I said at the outset of this lecture that we could not lay the present failure of civilization to the doors of education, however great its shortcomings, for the causes lay deeper than this. I maintain that this is true; and yet formal education can not escape scatheless, for it has failed to admit this decline while acknowledging the claim set up for it that it could and would achieve this end. Certainly it will incur a heavy responsibility if it does not at once recognize the fact that while it can not do the half that has been claimed for it, it can do far more than it is doing now, and that in a very large degree the future does depend for its honour or its degradation on the part formal education is to perform at the present crisis. To do this it must execute a volte face and confess that it can only develop inherent potential, not create capacity, and that the primary object of its activities must be not the stall-feeding of intellect and the practical preparation for a business career, but the fostering and the building up of the personal character that denotes the Christian gentleman. I do not think that I can do better for a conclusion than to quote from the “Philosophy of Education” by the late Dr.

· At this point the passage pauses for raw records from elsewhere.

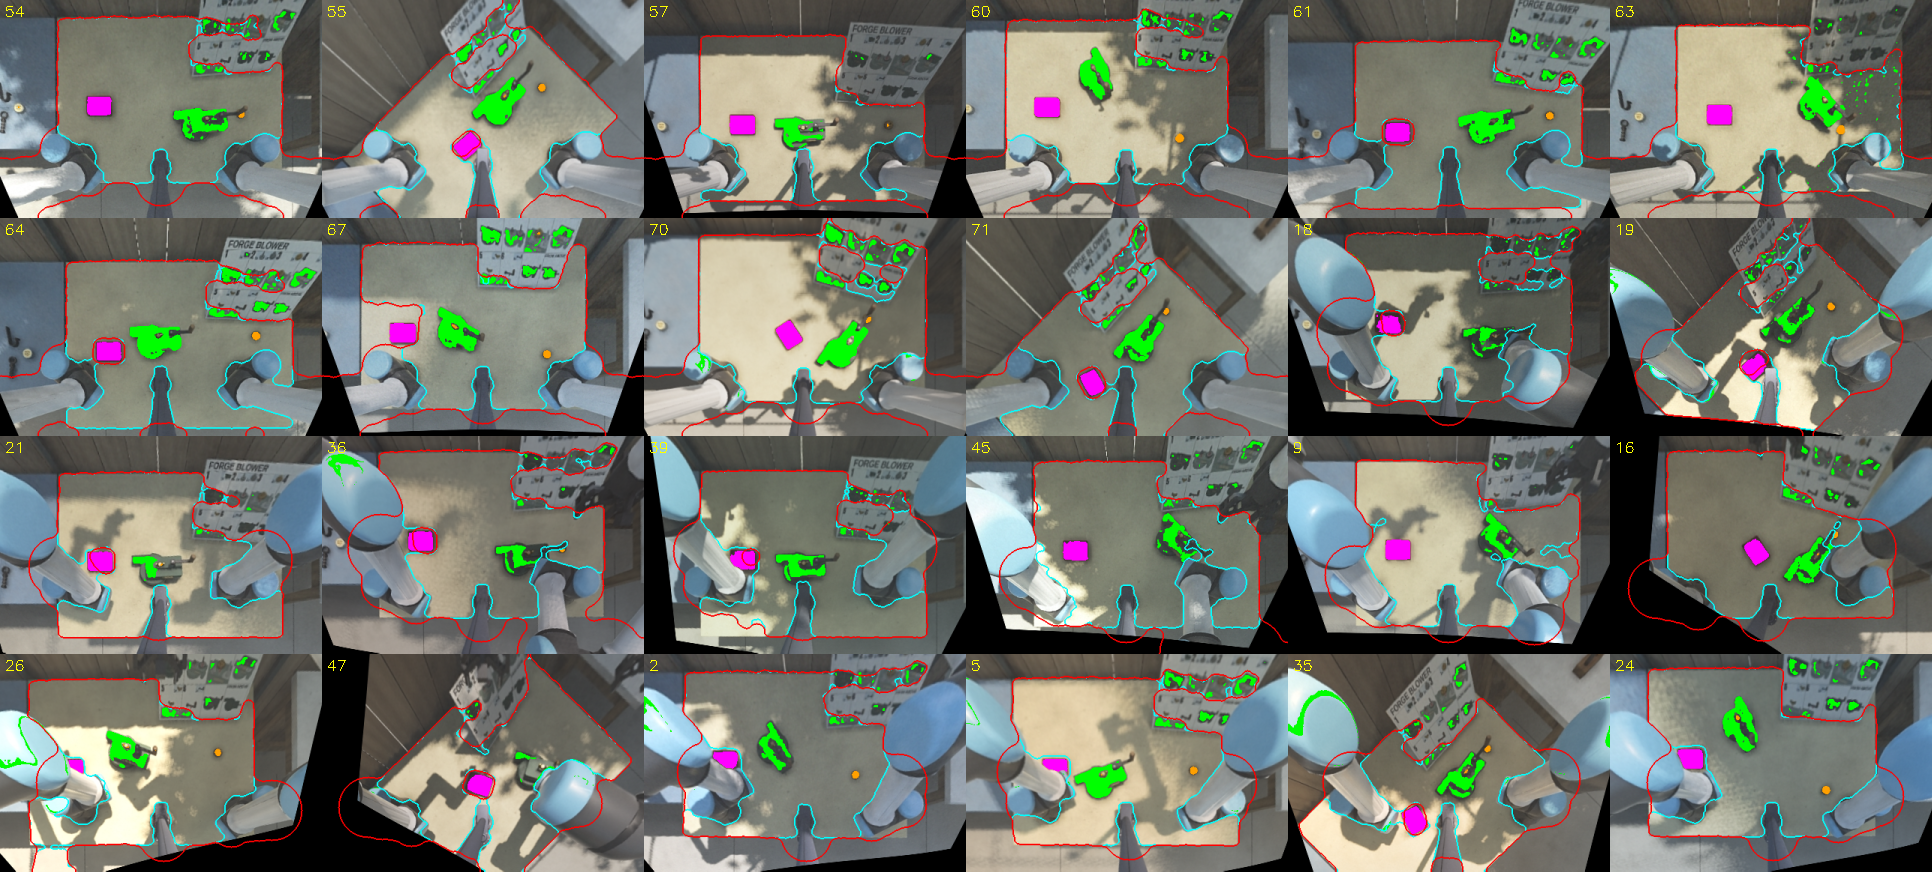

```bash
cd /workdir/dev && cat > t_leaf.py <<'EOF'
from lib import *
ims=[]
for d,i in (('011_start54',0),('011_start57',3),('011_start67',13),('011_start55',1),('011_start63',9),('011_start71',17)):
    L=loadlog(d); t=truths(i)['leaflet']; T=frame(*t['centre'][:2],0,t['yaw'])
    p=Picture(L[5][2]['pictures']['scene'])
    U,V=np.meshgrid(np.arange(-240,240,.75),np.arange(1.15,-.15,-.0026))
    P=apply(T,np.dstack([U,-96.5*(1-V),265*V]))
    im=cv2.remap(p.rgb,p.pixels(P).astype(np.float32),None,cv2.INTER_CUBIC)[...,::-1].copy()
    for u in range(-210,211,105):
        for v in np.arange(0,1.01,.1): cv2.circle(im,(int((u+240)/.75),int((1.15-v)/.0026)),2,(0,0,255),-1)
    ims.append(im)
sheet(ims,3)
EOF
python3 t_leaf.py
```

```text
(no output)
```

Thomas Edward Shields.
“The unchanging aim of Christian education is, and always has been, to put the pupil into possession of a body of truth derived from nature and from Divine Revelation, from the concrete work of man’s hand and from the content of human speech, in order to bring his conduct into conformity with Christian ideals and with the standards of the civilization of his day.
“Christian education, therefore, aims at transforming native instincts while preserving and enlarging their powers. It aims at bringing the flesh under the control of the spirit. It draws upon the experience and the wisdom of the race, upon Divine Revelation and upon the power of Divine grace, in order that it may bring the conduct of the individual into conformity with Christian ideals and with the standards of the civilization of the day. It aims at the development of the whole man, at the preservation of unity and continuity in his conscious life; it aims at transforming man’s native egotism to altruism; at developing the social side of his nature to such an extent that he may regard all men as his brothers; sharing with them the common Fatherhood of God. In one word, it aims at transforming a child of the flesh into a child of God.”